Led by aviation engineer Mohammad Ehteshami, and with the help of a 3-D-printing company called Morris Technologies in Cincinnati, GE developed and printed a nozzle for use on its most powerful aircraft engine.
That nozzle combined what 20 assembled parts into one printed part that weighed 25 percent less than the original nozzle.
In 2012, Ehteshami, Morris and their engineering teams, working in a secret facility that GE management didn’t even know about, re-created a helicopter engine that reduced the number of assembled engine parts from 900 to 14 and reduced the overall weight of those parts by 40 percent.
In 2016, GE shelled out more than $1 billion and bought controlling interests in Arcam AB from Sweden, and Concept Laser from Germany, two leading makers of industrial 3-D printers.
Lockheed Martin has invested heavily in 3-D printing. It has more than 100 3-D printers in operation at facilities across the United States, and operates five additive manufacturing innovation centers. Its printers can produce items of various size from brackets the size of playing cards to parts that are 10 feet long and printed in room-sized machines, according to information on the company website.
Use of 3-D printing has decreased the amount of time it takes to create parts, such as fuel tanks used in spacecraft, by 80 percent. It has reduced weight of various components by 40 percent.
Titanium fuel for spacecraft operate in incredible internal pressure and need to survive 54 Gs, as well as other environmental stresses during launch.
Several parts on Lockheed Martin’s Juno spacecraft had traveled 1.76 billion miles before entering Jupiter’s orbit in July.
“The big thing with additive manufacturing is that it gives you freedom not only in the geometry, but freedom in the material itself,” said Tim Simpson, a professor in mechanical and nuclear engineering at Penn State.
Simpson also leads the Center for Innovative Manufacturing Processing-3D, a leader in the growing field of additive manufacturing.
Wave of future
“You can now create new parts that you weren’t able to make before with a complex lattice structure,” Simpson said. “Now you get strength-to-weight ratios you can only find in nature. A tree is not a solid thing. Nature doesn’t design big chunks of solid objects. Everything is lightweight and high performance.”
Traditionally, with subtractive processes, “you start with a big block of metal and remove what you don’t want,” he said.
Additive processes, including those with titanium powder, are going to have a huge impact, Simpson said.

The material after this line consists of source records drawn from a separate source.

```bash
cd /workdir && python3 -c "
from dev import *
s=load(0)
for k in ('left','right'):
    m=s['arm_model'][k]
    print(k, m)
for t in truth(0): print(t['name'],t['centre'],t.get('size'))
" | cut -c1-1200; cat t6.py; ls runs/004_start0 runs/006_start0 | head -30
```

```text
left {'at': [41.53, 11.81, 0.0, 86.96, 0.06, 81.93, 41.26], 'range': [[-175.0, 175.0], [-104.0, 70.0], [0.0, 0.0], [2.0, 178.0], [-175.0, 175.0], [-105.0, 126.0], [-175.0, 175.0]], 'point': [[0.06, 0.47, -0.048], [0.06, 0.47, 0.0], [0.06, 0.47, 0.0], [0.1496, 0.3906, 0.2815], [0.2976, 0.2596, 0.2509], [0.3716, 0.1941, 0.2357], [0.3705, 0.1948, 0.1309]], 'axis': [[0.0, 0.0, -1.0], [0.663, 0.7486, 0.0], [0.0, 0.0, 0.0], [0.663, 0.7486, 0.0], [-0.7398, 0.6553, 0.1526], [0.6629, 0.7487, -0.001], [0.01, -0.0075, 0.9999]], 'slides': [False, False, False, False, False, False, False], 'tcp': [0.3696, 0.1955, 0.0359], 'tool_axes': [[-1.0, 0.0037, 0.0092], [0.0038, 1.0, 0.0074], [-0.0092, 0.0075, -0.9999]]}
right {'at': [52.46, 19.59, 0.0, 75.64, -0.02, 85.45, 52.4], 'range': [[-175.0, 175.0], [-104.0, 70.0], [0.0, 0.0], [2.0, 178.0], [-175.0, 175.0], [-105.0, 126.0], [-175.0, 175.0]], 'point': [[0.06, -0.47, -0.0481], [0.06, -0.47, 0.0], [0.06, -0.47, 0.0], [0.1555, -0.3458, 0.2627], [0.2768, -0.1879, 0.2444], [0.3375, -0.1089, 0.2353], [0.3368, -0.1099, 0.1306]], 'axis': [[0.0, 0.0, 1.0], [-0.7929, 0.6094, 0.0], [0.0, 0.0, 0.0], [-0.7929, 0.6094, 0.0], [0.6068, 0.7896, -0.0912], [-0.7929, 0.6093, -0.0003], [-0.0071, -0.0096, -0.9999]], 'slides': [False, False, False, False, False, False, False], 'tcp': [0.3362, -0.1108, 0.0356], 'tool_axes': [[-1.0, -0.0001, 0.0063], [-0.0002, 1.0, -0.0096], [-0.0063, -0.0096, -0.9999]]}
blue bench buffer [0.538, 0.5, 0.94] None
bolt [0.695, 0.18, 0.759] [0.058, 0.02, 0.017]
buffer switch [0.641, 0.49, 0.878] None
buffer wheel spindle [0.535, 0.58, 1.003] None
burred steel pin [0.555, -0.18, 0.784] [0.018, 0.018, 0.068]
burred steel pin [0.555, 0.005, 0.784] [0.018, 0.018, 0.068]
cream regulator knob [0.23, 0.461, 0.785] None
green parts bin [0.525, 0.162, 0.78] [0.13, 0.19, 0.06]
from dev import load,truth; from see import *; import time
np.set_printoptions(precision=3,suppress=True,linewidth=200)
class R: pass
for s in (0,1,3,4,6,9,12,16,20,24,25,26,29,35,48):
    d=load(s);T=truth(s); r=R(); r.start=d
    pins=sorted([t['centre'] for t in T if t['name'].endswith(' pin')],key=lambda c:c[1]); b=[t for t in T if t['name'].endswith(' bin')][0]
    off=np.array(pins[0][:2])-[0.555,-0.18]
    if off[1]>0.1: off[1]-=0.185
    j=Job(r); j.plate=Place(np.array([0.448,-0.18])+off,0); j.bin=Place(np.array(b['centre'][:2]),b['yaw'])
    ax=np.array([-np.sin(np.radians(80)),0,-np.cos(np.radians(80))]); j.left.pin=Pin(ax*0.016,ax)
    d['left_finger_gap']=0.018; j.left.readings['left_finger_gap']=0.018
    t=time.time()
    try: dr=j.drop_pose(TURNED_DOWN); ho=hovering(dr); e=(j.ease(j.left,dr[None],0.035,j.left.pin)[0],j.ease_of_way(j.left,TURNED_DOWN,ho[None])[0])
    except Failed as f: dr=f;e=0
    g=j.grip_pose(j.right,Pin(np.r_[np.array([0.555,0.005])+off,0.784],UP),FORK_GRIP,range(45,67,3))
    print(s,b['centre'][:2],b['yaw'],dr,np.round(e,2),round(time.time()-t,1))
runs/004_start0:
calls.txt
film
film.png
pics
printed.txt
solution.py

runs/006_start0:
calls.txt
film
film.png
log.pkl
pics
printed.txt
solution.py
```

Widespread use of additive manufacturing will impact supply chain issues as well, Simpson said.
Noting the transformative work by GE engineers on the helicopter engine, Simpson said, “they redesigned a helicopter engine from 900 parts to 14. Now you’re talking about eliminating 10 to 15 suppliers.
“If I can integrate and print parts,” he said, “I don’t have to chase low-cost labor anymore.”